When Jobs was on stage and first introduced the iPhone, he stated that he would be happy if they captured 3% of the smartphone market (which itself at the time represented only 1% of the overall mobile phone market).
Apple took a big gamble to create a product that at the time, was mostly a niche product, I don't think anyone was expecting the iPhone to be the staggering sensation it became. Yet, Apple spent millions to develop the hardware and the operating system, both of which were, at the time, quite revolutionary.
Apple didn't capture a segment of an existing market, they *created* their own market -- people that had never bought a smartphone before were buying this thing.
Now let's contrast to MS; They launched the Zune, hoping to capture some segment of the market that would have otherwise have purchased an iPod. When it failed to do that after 2 years, they dumped the entire thing. They launched a smartphone geared towards teens and canceled it after a week, if I recall.
For MS, the product has to be a huge hit or it's a disaster, and there's no in-between for them. That's their failure, which is they are looking for the kind of success Apple had, or they kill the product before it can even get a foothold.
Contrast to Google, who suffered through years of crappy Android releases before the OS became a serious contender to the iPhone. Google (fortunately) stuck with it, but MS don't play that game. They want instant success or the product is dead.

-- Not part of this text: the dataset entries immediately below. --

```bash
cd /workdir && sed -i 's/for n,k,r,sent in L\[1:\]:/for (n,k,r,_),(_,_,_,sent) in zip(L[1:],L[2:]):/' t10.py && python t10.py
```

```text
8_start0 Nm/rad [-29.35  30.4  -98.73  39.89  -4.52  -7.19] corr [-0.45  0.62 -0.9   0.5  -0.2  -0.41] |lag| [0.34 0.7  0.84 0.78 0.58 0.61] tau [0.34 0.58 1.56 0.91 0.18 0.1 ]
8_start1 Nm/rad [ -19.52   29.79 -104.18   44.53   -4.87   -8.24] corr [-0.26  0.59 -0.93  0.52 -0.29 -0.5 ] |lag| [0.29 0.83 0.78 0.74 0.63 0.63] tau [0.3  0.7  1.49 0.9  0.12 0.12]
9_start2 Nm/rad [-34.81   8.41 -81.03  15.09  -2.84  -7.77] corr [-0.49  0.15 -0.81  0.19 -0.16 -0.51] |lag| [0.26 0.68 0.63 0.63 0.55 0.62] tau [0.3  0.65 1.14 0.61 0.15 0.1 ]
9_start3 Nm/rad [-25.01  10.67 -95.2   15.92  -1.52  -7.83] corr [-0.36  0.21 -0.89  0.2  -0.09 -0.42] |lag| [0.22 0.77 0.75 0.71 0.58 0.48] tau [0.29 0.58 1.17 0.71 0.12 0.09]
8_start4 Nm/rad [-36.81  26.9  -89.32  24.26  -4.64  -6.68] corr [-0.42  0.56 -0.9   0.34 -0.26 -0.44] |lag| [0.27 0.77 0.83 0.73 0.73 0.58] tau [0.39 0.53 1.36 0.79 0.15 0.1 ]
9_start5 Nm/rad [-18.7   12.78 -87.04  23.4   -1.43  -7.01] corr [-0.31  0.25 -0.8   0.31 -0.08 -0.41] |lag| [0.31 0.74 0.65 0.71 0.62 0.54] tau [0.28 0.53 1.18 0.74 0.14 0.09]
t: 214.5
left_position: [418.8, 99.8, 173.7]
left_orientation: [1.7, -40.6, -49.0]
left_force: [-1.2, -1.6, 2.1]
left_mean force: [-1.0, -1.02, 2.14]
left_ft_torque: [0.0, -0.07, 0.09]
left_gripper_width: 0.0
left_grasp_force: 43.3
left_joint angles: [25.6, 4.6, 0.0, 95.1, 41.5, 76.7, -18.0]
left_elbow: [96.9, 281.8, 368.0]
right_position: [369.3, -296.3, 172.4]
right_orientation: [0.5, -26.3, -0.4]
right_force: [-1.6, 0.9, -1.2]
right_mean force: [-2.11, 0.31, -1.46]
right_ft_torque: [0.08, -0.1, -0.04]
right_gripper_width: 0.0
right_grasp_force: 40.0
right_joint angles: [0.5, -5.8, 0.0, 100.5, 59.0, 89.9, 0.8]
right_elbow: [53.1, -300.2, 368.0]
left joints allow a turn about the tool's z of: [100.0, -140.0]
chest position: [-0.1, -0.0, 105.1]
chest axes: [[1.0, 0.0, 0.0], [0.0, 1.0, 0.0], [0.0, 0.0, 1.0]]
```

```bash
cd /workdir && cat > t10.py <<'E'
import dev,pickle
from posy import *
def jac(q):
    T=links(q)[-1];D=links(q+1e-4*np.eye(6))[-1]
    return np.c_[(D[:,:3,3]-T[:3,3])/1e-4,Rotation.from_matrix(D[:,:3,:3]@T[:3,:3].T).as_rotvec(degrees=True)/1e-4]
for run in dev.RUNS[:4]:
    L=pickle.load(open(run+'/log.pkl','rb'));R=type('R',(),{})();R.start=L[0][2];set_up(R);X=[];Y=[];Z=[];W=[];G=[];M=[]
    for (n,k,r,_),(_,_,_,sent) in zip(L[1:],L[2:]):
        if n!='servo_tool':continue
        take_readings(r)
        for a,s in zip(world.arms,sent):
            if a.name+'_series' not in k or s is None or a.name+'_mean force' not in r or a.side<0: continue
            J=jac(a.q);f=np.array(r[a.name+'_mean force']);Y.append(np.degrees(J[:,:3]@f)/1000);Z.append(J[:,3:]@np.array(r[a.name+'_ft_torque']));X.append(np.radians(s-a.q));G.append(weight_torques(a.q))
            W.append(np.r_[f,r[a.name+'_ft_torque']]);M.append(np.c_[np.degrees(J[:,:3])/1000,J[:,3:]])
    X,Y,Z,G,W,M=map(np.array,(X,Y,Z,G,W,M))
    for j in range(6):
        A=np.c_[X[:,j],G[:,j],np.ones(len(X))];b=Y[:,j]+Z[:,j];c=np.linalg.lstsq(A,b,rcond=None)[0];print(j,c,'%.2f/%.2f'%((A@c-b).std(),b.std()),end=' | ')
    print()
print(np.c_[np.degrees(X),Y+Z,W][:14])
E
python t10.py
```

What they could have done differently is had an overall vision to tie their products together. What if the Zune's OS became a launchpad to a phone OS, and they had used their existing PDA experience from Windows CE to make a really good product and stuck with it, even if sales were initially slow, but they kept improving it?
But either due to incompetence or interoffice politics, no microsoft product works with any other microsoft product, and they never seem to learn from their past products what works and what doesn't -- and that's why their stuff fails.